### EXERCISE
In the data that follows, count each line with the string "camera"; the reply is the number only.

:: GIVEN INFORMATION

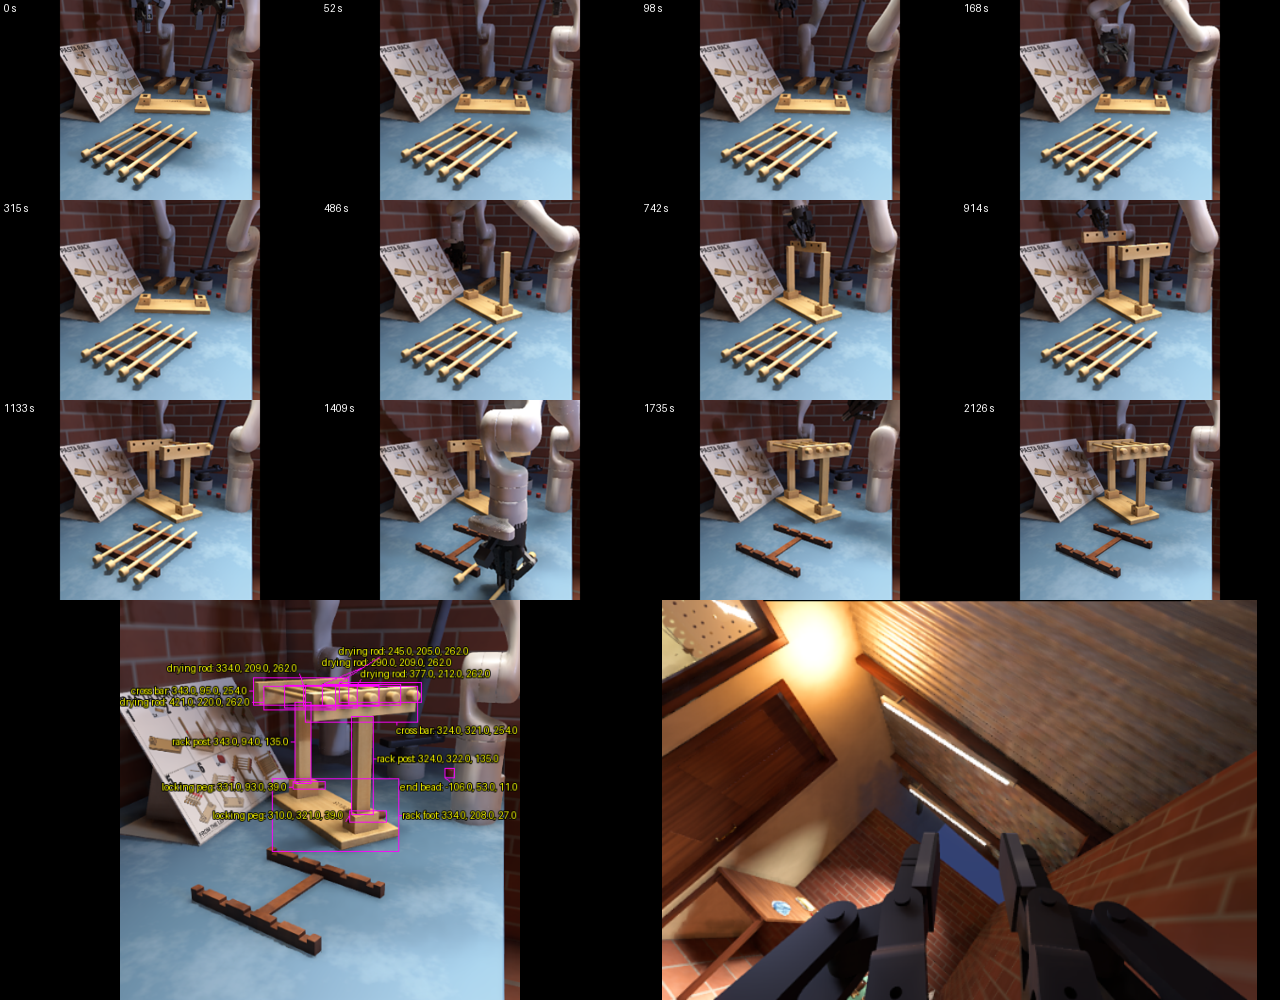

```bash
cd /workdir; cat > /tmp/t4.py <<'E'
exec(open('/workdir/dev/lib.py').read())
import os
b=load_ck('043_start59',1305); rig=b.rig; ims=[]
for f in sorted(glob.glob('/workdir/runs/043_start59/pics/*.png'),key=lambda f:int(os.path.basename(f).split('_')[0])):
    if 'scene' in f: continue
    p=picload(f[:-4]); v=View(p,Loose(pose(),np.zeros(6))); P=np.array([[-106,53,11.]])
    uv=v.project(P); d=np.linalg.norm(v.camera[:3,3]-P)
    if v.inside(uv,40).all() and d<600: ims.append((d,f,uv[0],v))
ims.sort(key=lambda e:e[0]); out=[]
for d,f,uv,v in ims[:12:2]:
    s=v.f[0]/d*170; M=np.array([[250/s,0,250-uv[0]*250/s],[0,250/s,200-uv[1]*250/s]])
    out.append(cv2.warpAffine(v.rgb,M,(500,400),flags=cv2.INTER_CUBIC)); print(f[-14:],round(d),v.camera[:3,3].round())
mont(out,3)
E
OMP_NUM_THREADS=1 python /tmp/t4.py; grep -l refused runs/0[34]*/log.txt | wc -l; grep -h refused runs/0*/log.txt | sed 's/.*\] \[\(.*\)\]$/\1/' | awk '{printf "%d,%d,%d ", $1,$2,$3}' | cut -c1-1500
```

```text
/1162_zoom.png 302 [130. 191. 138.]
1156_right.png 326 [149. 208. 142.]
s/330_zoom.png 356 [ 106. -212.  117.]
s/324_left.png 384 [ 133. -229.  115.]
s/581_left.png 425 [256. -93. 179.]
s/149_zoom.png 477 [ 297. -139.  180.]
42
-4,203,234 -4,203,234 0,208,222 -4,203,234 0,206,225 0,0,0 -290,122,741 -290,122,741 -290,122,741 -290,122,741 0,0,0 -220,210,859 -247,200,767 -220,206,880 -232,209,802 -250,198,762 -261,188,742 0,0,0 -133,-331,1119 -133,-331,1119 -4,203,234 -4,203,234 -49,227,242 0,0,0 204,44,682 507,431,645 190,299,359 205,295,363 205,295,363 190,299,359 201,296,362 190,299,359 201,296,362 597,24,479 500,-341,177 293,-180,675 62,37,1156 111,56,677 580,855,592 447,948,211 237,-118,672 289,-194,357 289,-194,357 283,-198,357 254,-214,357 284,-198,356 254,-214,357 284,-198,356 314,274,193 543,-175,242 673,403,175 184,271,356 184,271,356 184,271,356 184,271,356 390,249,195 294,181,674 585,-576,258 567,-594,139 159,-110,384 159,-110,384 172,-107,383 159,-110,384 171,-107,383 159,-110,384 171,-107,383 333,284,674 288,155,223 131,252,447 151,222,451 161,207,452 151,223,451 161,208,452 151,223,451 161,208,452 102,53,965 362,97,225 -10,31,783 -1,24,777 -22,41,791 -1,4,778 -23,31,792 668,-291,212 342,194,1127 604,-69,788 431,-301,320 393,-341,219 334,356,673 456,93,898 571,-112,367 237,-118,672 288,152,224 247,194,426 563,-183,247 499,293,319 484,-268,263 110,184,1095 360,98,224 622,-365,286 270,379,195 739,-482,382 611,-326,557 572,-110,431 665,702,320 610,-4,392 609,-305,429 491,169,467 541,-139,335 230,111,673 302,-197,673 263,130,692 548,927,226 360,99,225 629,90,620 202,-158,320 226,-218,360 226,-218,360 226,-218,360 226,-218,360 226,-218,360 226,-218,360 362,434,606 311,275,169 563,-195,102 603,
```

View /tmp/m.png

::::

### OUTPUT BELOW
2